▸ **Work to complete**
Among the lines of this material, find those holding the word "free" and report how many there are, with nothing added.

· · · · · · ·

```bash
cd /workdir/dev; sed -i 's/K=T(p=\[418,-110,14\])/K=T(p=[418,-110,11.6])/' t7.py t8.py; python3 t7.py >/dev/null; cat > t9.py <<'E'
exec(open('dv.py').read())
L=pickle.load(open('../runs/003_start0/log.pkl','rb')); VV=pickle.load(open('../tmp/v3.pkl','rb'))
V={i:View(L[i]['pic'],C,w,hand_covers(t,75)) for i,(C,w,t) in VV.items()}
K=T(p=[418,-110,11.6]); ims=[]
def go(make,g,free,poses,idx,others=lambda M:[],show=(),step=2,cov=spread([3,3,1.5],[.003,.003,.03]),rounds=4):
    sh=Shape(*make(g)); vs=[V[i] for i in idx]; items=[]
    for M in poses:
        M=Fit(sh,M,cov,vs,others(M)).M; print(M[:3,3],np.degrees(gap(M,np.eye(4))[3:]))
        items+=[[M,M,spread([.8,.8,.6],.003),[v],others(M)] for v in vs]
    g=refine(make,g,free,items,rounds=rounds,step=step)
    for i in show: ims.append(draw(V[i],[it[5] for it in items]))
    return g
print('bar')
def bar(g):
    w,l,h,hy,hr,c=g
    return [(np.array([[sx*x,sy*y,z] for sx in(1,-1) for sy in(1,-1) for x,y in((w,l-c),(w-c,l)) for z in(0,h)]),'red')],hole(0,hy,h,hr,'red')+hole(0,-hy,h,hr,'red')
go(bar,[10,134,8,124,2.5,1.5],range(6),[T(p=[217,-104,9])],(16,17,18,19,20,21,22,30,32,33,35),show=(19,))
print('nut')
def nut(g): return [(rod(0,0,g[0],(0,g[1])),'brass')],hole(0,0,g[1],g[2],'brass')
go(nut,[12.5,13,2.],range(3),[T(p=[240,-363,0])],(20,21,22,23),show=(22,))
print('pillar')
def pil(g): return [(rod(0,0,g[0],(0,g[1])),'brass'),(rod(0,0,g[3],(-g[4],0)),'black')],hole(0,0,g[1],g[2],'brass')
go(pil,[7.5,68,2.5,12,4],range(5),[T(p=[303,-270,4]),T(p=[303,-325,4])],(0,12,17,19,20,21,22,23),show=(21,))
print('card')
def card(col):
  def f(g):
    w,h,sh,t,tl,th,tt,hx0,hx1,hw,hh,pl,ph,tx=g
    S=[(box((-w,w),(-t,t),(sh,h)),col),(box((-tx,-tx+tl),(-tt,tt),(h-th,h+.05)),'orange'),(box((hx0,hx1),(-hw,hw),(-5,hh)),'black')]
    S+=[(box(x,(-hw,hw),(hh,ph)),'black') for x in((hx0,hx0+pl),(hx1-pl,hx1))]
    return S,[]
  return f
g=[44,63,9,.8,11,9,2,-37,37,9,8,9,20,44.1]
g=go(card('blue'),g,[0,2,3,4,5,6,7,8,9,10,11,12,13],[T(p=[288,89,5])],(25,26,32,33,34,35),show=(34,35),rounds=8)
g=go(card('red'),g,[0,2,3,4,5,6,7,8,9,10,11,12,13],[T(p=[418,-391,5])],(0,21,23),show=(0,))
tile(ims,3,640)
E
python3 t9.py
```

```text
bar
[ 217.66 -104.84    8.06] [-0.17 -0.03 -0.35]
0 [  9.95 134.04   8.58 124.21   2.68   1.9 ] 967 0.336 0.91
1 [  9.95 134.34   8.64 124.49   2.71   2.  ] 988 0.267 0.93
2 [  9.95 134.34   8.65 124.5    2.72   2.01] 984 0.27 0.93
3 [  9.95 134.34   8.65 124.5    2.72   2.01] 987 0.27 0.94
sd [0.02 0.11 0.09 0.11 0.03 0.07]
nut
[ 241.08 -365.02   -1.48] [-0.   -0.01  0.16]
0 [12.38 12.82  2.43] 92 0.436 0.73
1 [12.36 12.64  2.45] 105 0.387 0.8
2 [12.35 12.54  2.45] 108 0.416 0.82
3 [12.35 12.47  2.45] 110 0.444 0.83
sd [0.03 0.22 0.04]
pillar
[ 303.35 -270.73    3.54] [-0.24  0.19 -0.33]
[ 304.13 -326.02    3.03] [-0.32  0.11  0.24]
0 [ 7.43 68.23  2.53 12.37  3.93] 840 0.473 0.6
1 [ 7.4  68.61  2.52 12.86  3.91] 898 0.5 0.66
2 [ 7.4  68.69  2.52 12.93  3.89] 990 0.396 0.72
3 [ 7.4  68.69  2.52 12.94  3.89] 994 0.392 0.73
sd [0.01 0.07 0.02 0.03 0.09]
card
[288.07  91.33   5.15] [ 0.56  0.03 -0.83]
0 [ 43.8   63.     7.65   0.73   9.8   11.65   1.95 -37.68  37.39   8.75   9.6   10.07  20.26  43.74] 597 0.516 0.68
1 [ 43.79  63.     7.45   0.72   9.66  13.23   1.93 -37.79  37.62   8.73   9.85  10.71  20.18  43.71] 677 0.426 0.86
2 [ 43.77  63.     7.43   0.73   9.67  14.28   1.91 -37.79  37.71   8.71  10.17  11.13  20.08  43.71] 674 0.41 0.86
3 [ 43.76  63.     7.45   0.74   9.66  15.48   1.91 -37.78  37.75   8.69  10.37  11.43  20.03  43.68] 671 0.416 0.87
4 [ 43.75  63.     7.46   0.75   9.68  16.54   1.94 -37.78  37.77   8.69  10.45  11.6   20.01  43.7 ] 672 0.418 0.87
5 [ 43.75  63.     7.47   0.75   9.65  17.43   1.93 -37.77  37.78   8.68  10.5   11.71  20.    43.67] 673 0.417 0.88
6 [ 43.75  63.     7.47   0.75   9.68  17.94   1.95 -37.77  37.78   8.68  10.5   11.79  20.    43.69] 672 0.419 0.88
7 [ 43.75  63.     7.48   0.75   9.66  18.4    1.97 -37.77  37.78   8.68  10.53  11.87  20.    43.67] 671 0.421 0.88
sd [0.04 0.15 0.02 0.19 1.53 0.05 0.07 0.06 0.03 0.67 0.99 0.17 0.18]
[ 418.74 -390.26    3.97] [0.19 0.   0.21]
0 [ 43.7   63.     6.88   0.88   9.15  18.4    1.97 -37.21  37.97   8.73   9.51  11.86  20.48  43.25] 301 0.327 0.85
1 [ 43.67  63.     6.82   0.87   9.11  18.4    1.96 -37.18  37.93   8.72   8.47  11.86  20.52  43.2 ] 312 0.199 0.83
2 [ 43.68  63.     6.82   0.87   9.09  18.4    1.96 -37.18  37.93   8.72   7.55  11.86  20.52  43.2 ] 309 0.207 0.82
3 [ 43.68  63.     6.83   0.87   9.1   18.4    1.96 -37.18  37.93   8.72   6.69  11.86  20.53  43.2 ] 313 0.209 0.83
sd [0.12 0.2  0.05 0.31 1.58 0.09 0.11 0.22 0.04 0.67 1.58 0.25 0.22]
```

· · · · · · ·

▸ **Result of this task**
2